First, the inner diameter of the bushings will probably be too small for the center rods you just cleaned up. Just take a Dremel with a 60 grit sanding drum and start sanding the inner rim down until you can start getting that rod going in them with a hammer. If you grind so much down that you can press it in with your hand, you overdid it. The harder it is to get these into the hole, the better the bushing will be forced into the TTL hole. So like sex with a college girl, tighter is better. You’ll remember earlier, I pointed out that the stock TTL had one side that had about 1/8” sticking out and another side had ¼” sticking out? Well you better have remembered which side was which, because remember the Energy bushing you just grinded half the thickness of the lip? That’s going to go on the 1/8” side to try to maintain as much of the stock geometry as possible.
When we get to the 4th TTL hole, the proceedure will be the same. One Enegry lip will be ground
Down to half. But when you grind the center rod down, you want to only grind up to the beginning of the old bushing. There will be a definite lip, and you want to maintain that. I would actually recommend to make the lip even deeper by actually griding into this rod to get some thickness off. This will alleviate the step where you need to Dremel the inside of the Energy bushing. The reason it’d be better to have this lip be as high as possible, is because this is the one side that we can’t put a washer to help hold the Energy bushing in. That lip is all that’s going to hold that bushing on. The half-lip bushing will go on the offset side to maintain geometry again. This is what assembly should look like:
![Image](http://home.comcast.net/~jasonplastow/TTL_FAQ_long_sleeve_install.jpg)
Then, don’t be a freaking slob. You’ve got the pieces off, clean them up with a little sandpaper and put a fresh coat of black paint on them. Use the rust preventative kind. I used a semi-gloss rust-eater paint. This will keep the alignment guy from having to vomit when he gets under your car.

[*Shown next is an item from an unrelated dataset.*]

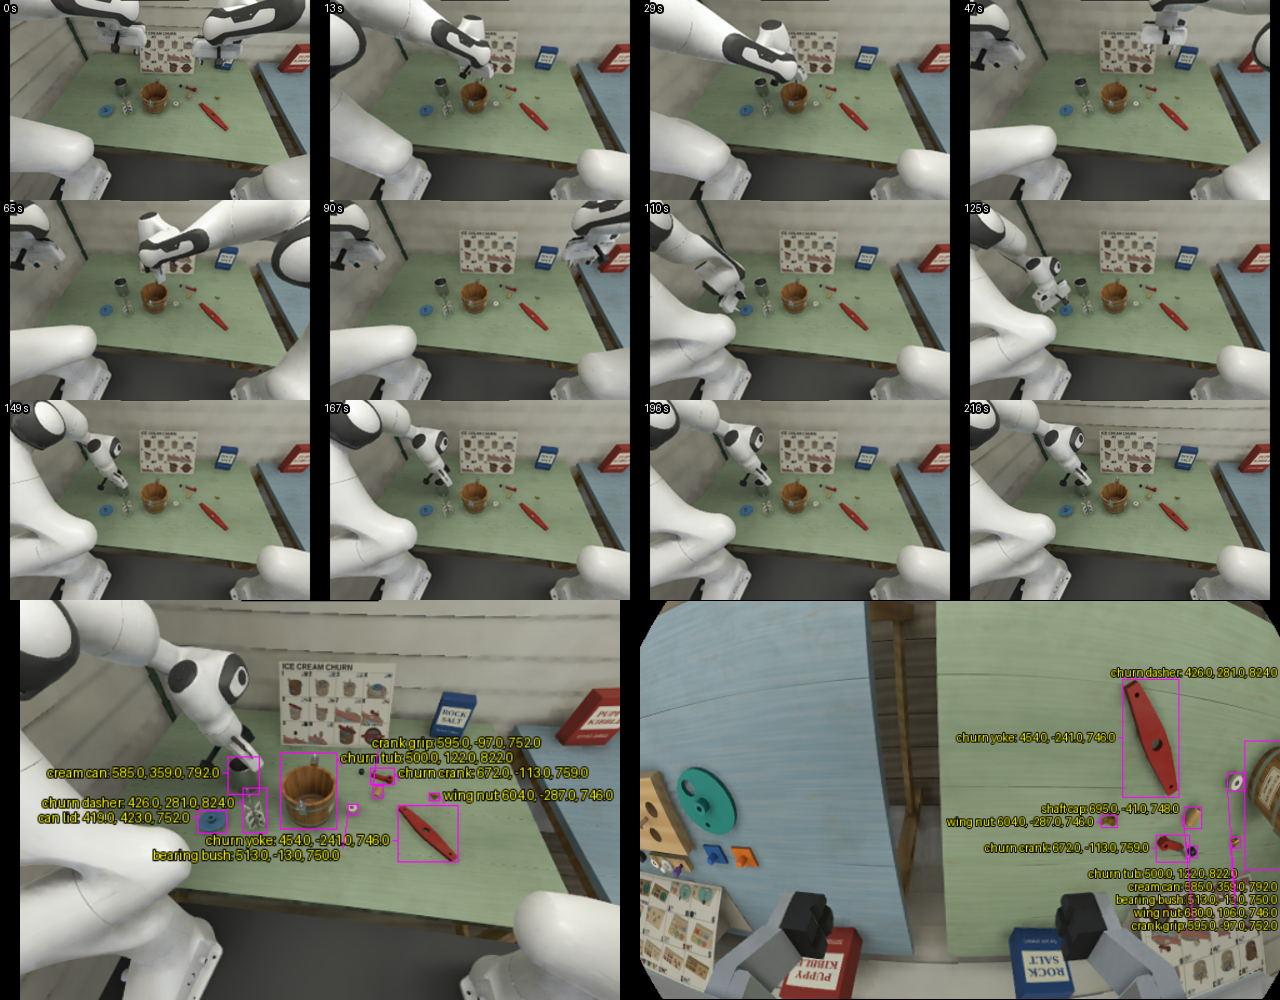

![Image](http://home.comcast.net/~jasonplastow/TTL_FAQ_painted.jpg)
Before installing, all that pounding on the center rods have messed up the rod ends a little bit. So before installation, you’ll need to take the Dremel with a thin grinding bit and clean out the inner diameter until the bolt will fit in it comfortably again.
Now, install the way you took it out. You’ll be reusing the 4 washers that were on the bolts to begin with at the extreme ends before. But, you’ll also have gone to the hardware store to buy 6 more washers of similar diameter with similar diameter center hole. Like said, you can’t use a washer on that one offset side. Every single other of the 7 half-bushing ends should have a washer helping press in the Energy bushings. Lube up both sides of the washers with grease, and the inner diameter of the old rod. Tighten everything up once all the bolts are on, and put your fuel tank back.
After driving for a couple days, you'll want to take it to an alignment shop and get at least the rear end toe adjusted. Your camber should be unaffected, though. Just the toe NEEDS to be looked at. A full 4 wheel alignment couldn't hurt, though, if you haven't had one in a while.